Davis didn’t react. He just leaned back, folding his arms, and a cold prickle crawled up my spine.
“People are going to talk,” he said. “IA might start sniffing around you with anything MC and Cartel where you’re part of the team.”
I swallowed hard. My hands wouldn’t stay still, so I pressed them against my thighs. “They can do what they want. I’m not my father.”
He grunted his agreement. “If something hits too hard, come to me first, not after you snap and wring Stanton’s neck.”
“Yes, sir.”
“Anything you need to tell me at this point?” he asked.
I know he meant the case and my fellow cops, but it was Alejandro in the dark, his lips on mine, his hands gripping my hips, that was on my mind.
“No,” I said, steady despite everything inside me unraveling. “Nothing.”
He nodded once and let me go.
I stepped out, and the bullpen buzzed around me like static.
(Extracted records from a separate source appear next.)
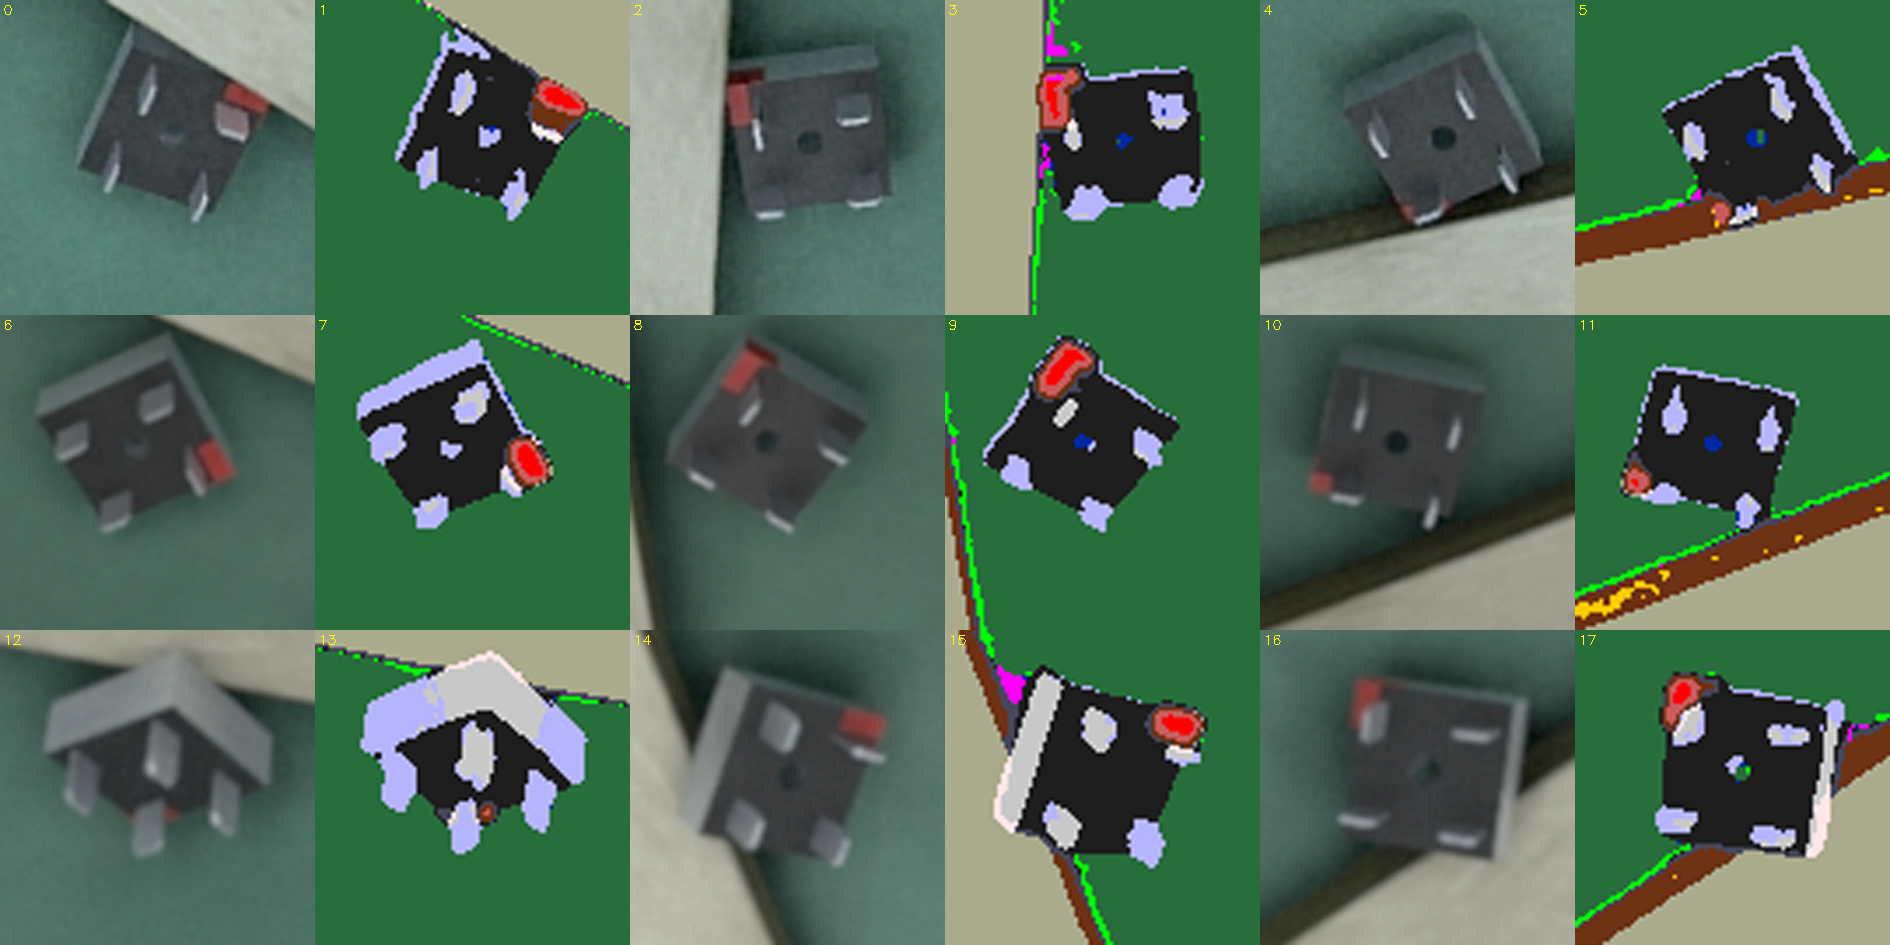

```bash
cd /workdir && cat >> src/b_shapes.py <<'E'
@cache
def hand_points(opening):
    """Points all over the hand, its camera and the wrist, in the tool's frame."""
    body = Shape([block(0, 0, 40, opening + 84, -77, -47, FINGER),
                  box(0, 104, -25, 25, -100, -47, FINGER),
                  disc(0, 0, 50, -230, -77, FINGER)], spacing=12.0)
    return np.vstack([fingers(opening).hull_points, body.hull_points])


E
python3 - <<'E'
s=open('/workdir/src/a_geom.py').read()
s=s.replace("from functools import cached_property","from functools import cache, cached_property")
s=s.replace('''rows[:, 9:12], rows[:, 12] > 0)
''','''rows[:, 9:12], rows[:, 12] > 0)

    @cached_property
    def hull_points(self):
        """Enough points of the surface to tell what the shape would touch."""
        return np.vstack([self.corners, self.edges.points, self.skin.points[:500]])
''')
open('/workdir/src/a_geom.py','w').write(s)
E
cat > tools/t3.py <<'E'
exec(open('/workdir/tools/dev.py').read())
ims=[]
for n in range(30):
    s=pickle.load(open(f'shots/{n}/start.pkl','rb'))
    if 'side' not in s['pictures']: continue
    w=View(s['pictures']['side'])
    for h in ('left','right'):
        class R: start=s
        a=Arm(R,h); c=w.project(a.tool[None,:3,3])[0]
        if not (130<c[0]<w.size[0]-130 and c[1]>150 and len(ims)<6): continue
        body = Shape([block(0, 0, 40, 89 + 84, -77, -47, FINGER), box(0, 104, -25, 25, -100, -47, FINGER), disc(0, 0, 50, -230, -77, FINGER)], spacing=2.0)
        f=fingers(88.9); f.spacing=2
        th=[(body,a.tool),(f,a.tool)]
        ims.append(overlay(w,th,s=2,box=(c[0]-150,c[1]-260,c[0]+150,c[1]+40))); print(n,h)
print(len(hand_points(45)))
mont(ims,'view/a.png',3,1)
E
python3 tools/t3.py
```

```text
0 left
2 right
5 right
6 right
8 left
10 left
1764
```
Stanton glanced up at me and grimaced, but I focused on Frank standing by my desk, pretending to scroll through his phone.
“You good?” he asked.
“Yeah,” I said—another lie. But as I sat down, trying to breathe, I knew that I wasn’t good. And the worst part was, after everything that had happened last night… I wasn’t sure I wanted to be.
“We’ve got the hospital,” Frank announced when we headed out. He held up a thin folder. “St. Patrick’s pulled the archived medical records—full surgical notes, pre-op scans, the works. Lannon’s knee plate matches their implant stock from ‘97.”